3. At yesterday’s Seattle Police Department press conference on the August 30 fatal police shooting at Boren and Howell, in which an officer fired four rounds at a man who refused to drop a knife (the patrol officer had stopped and gotten out of his car when he witnessed the 50-year-old man whittling a board with the blade), Morning Fizz asked Chief Diaz if the Seattle Police Department has heeded a memo earlier this year calling for Diaz to emphasize de-escalation techniques.

Diaz said that SPD already uses de-escalation training, and that it didn’t necessarily apply in this case. “It becomes much more dicey when you have a situation with a potentially lethal weapon.”

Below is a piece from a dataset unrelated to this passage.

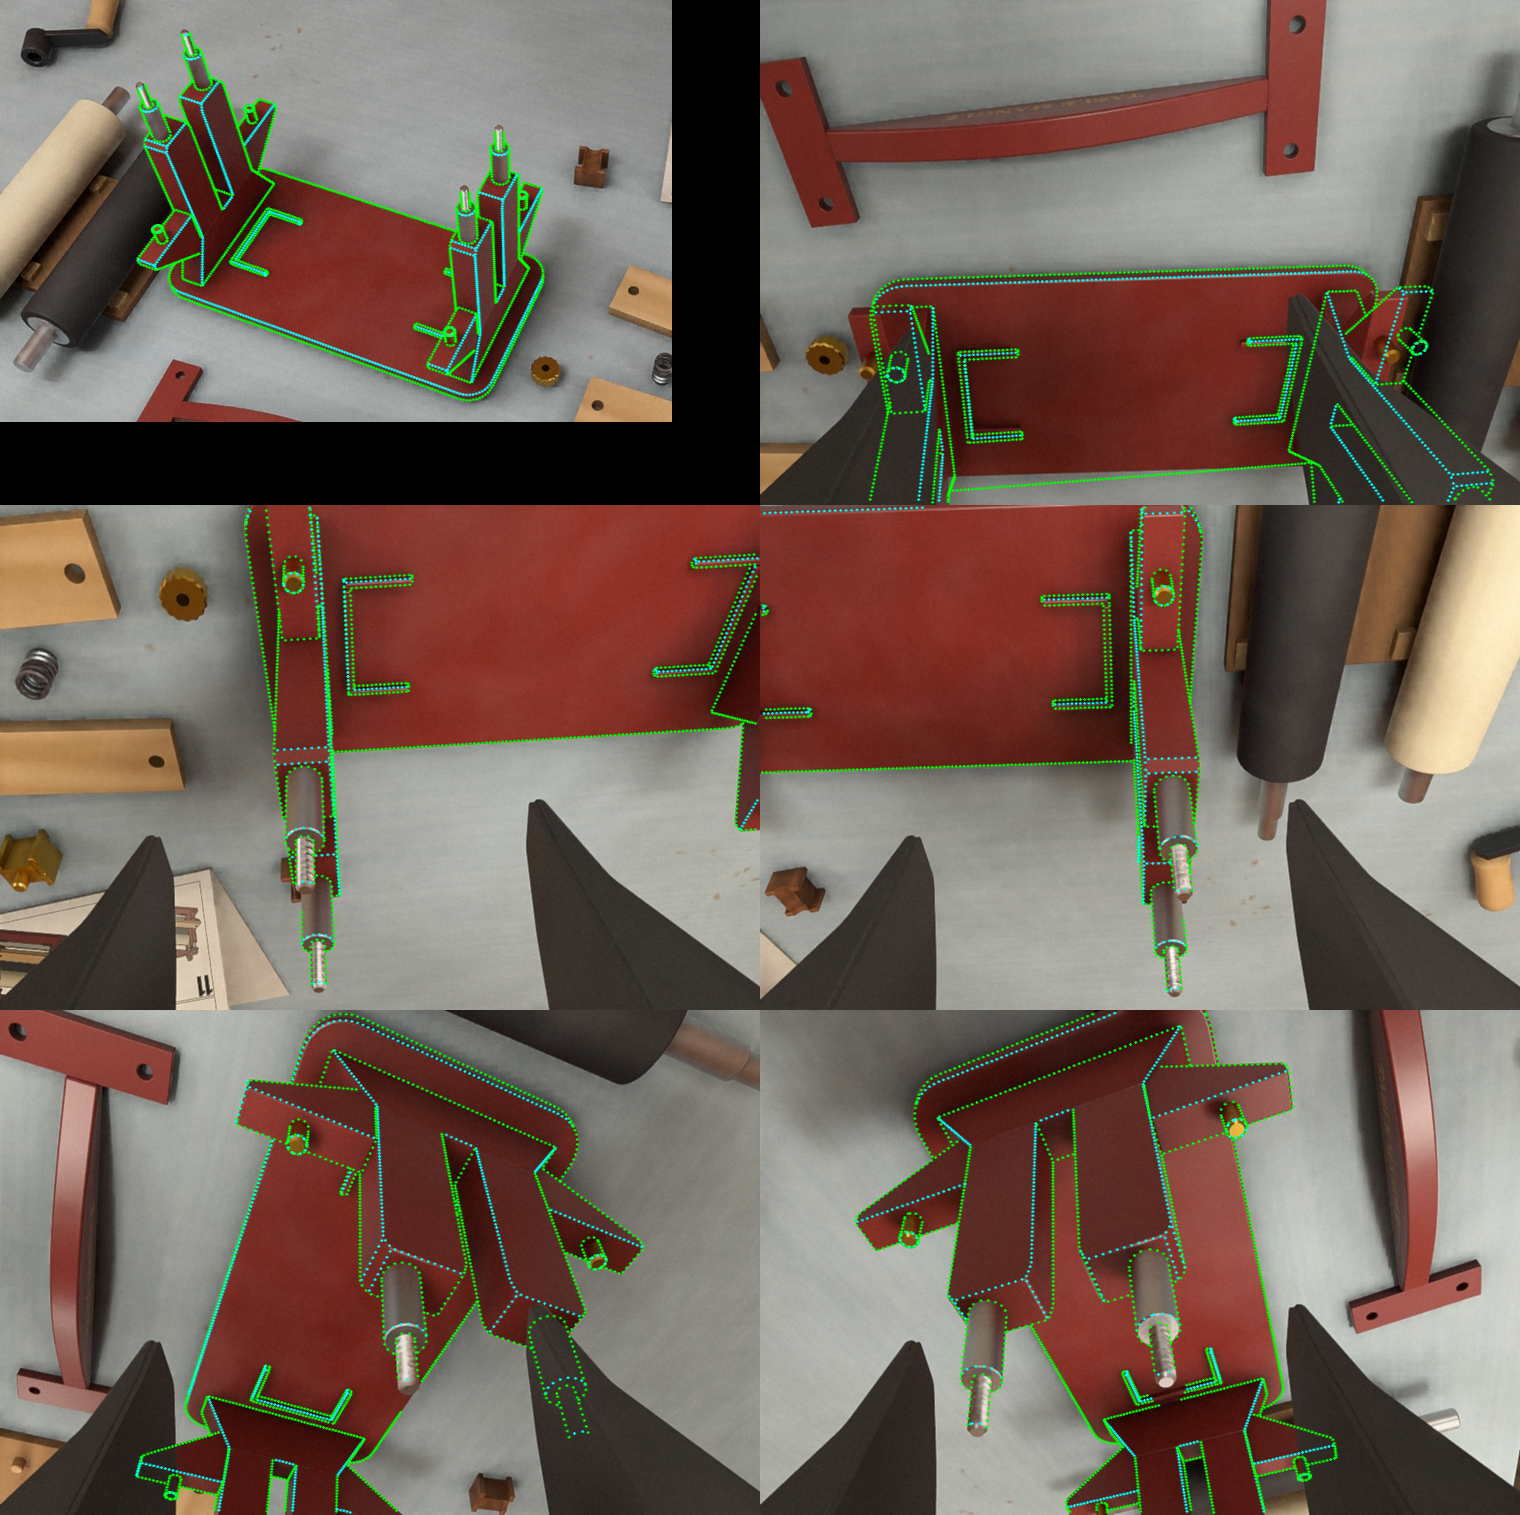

4. Are corporate logos coming to the Seattle skyline? The PI reports. (Whoops, just realized we wrote about this, a bit less sensationally, in July.)


  • Laborgoon

    Video of yesterday’s comments by Hoyer, delBene and Heck are available here: http://www.wslc.org/reports/2010/September/01.htm

  • Mikos

    Nothing odd about Brown stumping for Rossi. Rossi is trying to cultivate a mainstream Republican and a potential cross-the-aisle Senator image. Rossi has steered clear of the Tea Bag folks and their rhetoric.

  • http://www.politickling.com/ poliTICKLING

    Re #3 – “Diaz said that SPD already uses de-escalation training, and that it didn’t necessarily apply in this case.”

    Now I’m the first one to acknowledge that a knife is a deadly weapon, the use of lethal force against an aggressor with a deadly weapon is justifiable, and advise my son to not hold a knife (or anything else that can be perceived as a weapon) in the presence of a police officer without expecting to get shot. However…

    I would hope that in the absence of non-lethal options, and where lethal force is the only option, deescalation training would be especially emphasized and applied to avoid situations where a death occurs when judgement or communication could have prevented injury to the officer or civilian.

    I am also so very tired of Seattle city officials reflexively regurgitate existing policies and procedures in response to criticism or questions. In just the past 5 days, I’ve seen the mayor, deputy mayor, SPD chief, and SDOT do this. I don’t need to be told that officers already go through deescalation training, in a situation that looks like it might have benefited from some deescalation (I also don’t need to be told about an existing policing plan when it is failing to deter shootings and stabbings in a concentrated area).

    I don’t expect Chief Diaz to have the answers right now, but at least tell me that you are exploring whether the training is effective or if it would have made a difference in this situation. What I just loathe is the seeming resistance to acknowledge, much less address, problems that exist. These answers and attitudes that equate to “we already have that covered” just ensure that more of the same will continue.